If I am lucky, I will live long enough to struggle with these challenges of aging in this culture. But by then, I hope there will be more decisions I can make to affect the quality of my life beyond just stating my Advance Directive preferences for life-sustaining measures. Perhaps our Advance Directives can evolve to include our cultural and spiritual preferences. Mine would include at least the following:
- I direct my loved ones to ensure that I am never forced to sit in the TV lobby for hours at a time watching Maury Povich, Jerry Springer or any other television show that robs me of my soul and/or needlessly terrifies me (e.g. Fox News).
- Likewise, I direct my loved ones to ensure I am never forced to watch Nancy Grace, especially with the sound turned off. She looks like the commander of an alien space ship broadcasting instructions for Earth’s surrender.
- If possible, I direct my loved ones to ensure I will have a bed always near a window so I can look up at the sky. Hopefully, this means I will have a view of the night sky. Because the stars always comfort me.
- And because I am a little vain, I direct my loved ones to provide for a caregiver in my life who will be responsible for ensuring that my chin hairs are plucked on a regular basis. Unless I am combative about it. Then you can let the chin hairs grow. But please at least try. Maybe give some chocolate beforehand to see if that helps.
But if nothing changes and I am placed in a room with three beds with three televisions on at the same time, I still trust that I will be cared for. And that somehow, I will not be alone. Even if I am.
To me, nursing homes are a microcosm of life. And life is the ultimate incubator of loss. Inside that incubator we humans can be downright amazing at finding ways to care for and comfort each other when the world around us is falling apart. Every day I step into a nursing home, if I let myself see what there is to be seen, I leave knowing that everything I do now is, in some way, preparation for how I die. I know nothing about what will help this fractured, hurting world ameliorate the reality of extraordinary suffering. But in the world of ordinary suffering, there are so many little things that can be done to ease the pain of this life.
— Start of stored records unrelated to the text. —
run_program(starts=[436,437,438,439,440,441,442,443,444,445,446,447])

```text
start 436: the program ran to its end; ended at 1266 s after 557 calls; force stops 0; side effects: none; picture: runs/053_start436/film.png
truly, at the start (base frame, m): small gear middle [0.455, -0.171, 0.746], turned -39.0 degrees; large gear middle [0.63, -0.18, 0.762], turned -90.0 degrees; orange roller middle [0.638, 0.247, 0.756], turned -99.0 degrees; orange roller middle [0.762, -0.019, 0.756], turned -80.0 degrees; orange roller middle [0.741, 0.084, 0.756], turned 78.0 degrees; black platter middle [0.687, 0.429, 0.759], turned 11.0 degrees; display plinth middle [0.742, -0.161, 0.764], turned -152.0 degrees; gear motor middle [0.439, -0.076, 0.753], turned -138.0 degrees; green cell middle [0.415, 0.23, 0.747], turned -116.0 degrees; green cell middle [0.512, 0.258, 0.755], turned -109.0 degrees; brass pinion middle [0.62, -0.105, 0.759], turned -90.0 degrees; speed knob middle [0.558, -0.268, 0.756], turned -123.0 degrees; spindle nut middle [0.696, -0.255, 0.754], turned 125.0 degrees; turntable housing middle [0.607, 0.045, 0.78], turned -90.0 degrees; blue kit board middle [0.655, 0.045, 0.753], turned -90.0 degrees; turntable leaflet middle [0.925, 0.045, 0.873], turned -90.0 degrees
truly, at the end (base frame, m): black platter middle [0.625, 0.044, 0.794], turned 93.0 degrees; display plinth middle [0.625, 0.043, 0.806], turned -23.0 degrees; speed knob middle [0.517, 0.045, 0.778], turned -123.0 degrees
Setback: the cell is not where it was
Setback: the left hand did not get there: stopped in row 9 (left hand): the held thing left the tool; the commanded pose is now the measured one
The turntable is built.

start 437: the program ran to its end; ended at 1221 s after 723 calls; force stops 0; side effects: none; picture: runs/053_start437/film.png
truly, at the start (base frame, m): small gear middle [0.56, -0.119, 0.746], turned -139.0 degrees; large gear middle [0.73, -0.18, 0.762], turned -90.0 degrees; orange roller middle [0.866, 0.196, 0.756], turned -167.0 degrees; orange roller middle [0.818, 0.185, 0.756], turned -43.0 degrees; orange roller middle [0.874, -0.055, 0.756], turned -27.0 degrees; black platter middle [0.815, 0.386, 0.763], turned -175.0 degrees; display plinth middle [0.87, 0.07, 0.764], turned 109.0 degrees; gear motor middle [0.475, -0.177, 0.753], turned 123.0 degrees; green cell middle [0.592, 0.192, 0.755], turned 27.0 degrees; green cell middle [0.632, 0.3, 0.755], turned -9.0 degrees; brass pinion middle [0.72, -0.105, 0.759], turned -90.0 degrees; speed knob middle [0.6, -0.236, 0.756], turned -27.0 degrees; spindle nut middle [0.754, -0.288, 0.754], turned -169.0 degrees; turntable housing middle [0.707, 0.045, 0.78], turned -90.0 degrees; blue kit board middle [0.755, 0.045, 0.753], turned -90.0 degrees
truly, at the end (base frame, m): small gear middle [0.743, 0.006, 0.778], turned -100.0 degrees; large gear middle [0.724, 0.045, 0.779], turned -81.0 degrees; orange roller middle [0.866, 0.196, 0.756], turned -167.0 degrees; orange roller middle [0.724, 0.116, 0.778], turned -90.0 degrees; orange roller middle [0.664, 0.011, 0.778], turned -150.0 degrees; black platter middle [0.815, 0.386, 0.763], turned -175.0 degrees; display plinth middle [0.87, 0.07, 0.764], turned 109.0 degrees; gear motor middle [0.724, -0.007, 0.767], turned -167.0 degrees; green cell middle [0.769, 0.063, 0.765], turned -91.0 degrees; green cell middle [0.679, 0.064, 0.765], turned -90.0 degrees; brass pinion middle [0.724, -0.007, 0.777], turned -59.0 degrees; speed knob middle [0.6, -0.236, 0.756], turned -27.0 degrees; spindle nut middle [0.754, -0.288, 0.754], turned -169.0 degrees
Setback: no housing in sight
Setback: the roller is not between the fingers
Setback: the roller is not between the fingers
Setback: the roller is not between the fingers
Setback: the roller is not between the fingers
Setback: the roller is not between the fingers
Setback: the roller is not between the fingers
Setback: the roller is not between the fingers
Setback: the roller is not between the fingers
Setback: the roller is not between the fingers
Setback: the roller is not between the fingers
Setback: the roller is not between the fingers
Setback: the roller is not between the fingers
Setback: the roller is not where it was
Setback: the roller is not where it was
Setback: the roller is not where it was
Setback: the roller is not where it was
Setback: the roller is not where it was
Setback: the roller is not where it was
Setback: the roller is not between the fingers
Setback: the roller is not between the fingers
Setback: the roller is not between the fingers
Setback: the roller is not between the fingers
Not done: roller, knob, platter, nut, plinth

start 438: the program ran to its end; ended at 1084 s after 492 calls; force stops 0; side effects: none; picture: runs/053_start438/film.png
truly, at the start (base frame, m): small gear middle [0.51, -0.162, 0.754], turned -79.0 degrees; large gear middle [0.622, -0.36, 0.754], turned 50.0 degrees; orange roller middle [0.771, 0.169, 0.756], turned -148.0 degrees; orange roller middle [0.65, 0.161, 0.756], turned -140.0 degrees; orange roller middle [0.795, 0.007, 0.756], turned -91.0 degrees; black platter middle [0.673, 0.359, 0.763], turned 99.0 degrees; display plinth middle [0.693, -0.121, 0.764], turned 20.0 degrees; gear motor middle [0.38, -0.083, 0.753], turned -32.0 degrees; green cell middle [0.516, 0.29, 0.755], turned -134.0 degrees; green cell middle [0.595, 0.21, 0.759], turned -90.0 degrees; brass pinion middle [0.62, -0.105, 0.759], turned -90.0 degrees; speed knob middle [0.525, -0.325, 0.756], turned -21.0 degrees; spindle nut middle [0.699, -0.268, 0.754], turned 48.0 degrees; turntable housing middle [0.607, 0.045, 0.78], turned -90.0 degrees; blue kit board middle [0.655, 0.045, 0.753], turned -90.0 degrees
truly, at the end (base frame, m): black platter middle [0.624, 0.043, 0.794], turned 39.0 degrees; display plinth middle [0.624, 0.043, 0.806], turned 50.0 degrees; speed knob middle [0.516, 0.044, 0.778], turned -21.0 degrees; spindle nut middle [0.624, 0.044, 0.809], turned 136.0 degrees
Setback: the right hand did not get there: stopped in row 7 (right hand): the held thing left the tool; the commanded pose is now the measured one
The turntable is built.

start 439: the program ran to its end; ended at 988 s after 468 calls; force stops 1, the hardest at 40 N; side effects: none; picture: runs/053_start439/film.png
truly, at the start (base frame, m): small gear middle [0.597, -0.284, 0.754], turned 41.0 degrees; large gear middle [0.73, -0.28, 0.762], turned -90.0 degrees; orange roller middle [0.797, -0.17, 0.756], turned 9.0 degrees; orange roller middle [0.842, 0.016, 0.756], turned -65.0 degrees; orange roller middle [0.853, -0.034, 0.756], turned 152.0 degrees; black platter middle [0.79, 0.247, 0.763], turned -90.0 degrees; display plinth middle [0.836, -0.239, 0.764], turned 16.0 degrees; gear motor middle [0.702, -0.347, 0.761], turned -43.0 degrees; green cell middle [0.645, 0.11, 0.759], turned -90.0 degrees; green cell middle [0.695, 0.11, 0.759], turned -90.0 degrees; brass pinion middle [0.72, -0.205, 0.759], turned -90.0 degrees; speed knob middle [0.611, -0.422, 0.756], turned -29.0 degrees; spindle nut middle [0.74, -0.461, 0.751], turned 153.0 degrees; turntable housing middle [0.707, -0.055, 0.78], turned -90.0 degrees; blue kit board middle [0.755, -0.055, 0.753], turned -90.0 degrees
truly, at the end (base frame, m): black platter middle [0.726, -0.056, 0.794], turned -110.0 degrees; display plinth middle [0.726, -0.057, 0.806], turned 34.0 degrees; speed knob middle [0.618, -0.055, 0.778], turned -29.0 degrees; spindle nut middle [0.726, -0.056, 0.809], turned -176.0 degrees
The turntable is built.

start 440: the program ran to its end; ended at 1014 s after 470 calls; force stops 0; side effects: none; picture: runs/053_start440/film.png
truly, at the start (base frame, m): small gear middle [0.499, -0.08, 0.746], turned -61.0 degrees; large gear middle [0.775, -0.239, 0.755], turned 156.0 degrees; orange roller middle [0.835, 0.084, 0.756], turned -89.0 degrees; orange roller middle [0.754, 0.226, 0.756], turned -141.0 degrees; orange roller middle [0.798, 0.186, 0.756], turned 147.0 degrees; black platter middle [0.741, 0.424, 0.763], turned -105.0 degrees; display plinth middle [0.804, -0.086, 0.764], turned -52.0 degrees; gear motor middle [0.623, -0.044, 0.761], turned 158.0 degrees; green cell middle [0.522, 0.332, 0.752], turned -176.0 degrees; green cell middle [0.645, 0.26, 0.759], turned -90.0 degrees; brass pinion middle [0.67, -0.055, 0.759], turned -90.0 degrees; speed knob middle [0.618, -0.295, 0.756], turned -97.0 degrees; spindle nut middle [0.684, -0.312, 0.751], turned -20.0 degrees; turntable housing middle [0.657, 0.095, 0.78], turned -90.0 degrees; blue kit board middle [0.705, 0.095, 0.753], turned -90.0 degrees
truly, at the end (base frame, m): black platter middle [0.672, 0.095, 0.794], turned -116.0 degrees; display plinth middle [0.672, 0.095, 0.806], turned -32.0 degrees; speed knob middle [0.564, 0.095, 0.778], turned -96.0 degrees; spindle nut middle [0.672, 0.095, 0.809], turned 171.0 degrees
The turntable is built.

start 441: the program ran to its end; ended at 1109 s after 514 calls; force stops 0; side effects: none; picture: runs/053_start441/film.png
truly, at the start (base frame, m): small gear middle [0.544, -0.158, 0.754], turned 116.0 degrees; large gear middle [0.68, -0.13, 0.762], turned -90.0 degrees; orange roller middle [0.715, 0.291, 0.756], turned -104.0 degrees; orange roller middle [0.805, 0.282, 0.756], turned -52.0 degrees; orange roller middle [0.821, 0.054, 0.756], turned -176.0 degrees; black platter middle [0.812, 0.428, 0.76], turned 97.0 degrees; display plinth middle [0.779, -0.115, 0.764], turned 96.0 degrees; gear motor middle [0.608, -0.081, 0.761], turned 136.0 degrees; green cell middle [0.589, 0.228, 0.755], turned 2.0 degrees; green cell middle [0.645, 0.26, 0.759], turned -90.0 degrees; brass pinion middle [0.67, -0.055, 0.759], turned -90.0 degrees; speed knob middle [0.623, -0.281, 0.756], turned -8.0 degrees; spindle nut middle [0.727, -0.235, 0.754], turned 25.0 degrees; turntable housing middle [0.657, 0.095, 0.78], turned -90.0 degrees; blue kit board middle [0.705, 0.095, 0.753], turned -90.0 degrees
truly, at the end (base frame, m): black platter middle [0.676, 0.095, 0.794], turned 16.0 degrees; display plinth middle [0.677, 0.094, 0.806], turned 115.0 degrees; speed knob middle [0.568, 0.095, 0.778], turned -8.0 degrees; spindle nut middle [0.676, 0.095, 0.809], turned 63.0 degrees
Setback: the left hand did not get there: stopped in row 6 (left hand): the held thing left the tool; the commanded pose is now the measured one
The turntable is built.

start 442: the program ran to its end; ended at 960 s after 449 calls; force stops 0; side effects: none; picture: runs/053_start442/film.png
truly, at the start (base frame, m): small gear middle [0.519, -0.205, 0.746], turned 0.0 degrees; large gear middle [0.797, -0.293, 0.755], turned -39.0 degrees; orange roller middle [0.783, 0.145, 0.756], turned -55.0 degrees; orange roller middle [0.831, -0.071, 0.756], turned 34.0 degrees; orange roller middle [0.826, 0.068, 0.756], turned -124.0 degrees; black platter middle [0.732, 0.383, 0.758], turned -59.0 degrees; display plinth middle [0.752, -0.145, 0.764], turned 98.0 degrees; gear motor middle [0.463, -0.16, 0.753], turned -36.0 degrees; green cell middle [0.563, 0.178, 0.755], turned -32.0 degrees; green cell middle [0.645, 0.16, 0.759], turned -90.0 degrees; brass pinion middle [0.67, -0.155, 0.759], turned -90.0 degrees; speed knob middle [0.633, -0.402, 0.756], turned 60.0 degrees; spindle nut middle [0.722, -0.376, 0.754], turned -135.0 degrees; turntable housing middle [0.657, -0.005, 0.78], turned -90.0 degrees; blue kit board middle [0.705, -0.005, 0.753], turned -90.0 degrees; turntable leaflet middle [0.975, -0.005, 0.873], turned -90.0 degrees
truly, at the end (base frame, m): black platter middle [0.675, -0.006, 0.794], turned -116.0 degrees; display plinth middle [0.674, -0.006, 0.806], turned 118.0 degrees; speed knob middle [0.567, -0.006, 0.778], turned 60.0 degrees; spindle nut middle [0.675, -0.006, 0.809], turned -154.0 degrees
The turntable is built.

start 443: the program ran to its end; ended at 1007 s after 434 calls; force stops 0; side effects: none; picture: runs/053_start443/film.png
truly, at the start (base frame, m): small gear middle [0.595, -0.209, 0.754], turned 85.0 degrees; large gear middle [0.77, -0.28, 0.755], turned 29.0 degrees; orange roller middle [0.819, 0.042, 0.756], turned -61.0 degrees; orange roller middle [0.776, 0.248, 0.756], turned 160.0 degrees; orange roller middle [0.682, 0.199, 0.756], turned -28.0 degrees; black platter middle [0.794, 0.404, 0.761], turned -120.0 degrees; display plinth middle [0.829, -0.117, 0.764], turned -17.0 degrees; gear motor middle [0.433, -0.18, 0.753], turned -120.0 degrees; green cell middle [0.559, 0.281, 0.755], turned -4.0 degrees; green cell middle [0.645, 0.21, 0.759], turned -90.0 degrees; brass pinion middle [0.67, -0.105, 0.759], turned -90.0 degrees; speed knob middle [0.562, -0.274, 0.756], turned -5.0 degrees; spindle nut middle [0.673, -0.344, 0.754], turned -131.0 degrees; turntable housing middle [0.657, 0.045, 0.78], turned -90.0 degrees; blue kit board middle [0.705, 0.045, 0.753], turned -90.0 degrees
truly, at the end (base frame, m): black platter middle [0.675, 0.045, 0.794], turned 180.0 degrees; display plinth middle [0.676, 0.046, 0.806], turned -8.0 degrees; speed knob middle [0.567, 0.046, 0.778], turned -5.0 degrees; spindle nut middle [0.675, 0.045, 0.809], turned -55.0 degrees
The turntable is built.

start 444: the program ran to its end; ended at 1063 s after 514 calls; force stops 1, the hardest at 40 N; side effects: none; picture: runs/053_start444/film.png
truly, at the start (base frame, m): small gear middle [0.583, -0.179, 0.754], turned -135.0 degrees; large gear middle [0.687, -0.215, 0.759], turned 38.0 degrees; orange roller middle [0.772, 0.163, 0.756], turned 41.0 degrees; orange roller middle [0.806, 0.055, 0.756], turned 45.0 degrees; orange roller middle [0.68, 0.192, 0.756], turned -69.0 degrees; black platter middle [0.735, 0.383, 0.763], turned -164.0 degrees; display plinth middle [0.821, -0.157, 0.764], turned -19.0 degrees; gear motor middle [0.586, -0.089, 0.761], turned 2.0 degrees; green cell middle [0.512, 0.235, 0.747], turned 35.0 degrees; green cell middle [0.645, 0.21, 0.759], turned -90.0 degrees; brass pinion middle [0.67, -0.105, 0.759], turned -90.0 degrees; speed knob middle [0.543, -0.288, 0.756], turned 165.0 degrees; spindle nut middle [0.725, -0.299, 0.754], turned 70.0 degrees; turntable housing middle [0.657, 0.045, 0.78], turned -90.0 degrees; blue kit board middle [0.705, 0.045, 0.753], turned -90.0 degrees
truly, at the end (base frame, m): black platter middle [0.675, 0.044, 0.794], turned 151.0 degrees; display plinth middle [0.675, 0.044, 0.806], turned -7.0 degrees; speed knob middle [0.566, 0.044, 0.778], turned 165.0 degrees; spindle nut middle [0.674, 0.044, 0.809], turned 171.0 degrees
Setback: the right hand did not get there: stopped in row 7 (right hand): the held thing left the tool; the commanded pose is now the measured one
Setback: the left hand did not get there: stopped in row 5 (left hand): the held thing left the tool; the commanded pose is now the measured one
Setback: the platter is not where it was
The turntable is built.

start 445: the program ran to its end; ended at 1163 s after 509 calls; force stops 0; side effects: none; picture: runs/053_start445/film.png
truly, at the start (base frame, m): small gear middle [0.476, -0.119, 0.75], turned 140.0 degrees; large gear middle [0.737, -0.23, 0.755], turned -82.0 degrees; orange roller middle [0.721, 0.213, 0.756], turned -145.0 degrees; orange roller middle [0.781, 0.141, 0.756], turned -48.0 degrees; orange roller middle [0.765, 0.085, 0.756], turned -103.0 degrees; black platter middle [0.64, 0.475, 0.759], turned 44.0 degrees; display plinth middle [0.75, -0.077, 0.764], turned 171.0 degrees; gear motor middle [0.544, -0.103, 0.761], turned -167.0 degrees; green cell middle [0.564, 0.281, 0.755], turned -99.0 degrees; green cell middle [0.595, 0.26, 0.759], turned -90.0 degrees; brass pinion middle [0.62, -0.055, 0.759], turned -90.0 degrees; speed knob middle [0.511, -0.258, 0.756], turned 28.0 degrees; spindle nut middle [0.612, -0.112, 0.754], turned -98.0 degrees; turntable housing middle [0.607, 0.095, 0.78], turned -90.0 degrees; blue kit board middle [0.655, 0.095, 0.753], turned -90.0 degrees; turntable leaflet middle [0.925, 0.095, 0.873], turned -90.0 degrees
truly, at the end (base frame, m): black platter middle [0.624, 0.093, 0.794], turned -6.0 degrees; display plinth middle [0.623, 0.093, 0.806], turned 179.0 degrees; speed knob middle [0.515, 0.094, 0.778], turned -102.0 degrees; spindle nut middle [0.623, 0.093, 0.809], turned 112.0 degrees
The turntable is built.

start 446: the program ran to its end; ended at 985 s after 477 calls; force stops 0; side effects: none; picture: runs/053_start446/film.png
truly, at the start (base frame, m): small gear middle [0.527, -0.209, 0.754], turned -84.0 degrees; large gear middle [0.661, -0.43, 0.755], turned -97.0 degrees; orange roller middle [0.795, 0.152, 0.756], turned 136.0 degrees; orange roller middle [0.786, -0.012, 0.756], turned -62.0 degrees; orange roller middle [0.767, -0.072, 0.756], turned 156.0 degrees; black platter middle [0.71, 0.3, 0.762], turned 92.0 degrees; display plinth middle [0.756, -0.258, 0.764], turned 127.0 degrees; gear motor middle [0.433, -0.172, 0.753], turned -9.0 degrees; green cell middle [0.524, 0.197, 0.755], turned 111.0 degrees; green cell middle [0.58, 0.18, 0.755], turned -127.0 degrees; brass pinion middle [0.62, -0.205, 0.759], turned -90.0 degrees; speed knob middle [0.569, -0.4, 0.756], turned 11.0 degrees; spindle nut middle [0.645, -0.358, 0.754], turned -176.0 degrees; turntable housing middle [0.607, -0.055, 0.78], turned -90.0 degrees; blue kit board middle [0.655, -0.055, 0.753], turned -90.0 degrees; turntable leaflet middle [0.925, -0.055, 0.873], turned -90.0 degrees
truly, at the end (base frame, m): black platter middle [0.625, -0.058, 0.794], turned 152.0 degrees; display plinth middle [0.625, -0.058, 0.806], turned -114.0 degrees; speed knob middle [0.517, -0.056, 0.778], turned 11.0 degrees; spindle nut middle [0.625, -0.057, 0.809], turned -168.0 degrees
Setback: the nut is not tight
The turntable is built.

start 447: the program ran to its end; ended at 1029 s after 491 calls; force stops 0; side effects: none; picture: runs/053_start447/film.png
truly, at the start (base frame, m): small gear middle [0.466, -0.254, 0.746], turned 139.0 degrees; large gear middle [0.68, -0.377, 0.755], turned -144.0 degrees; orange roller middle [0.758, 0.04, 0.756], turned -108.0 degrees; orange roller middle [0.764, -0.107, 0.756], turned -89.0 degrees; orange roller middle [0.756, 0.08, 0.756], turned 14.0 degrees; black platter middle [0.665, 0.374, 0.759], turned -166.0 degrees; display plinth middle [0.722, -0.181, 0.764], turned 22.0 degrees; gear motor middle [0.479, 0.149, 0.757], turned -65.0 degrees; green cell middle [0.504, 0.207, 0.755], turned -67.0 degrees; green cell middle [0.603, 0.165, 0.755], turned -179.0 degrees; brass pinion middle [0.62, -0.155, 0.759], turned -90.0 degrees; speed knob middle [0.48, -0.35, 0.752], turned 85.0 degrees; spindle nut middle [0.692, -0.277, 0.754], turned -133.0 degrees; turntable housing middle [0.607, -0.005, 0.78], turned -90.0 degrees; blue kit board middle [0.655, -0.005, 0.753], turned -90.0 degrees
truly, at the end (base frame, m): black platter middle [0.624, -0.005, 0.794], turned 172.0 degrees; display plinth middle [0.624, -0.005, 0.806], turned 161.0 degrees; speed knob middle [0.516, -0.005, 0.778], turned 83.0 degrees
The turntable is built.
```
Among the many things I’ve learned in nursing homes is to remember that even the most menial and repulsive tasks can be done with tenderness and care. Pull out that harmonica (metaphorically speaking, of course, if you don’t actually know how to play one) and softly play it into your loved one’s ear. Never stop kissing your lover like it was the first time. Gather in vigil for the ones we have lost. Be a good neighbor when we see the person next to us needing a little bit of help. And by all that is holy, turn off Maury Povich and Nancy Grace.
And lastly, you better live.
*Real names and identifiers have been altered to protect confidentiality.
**This moment exists in memory as being only slightly less surreal than the time a police SUV pulled up next to me at a stop light, its speakers blaring the song “Every Breath you Take,” by, yes, The Police.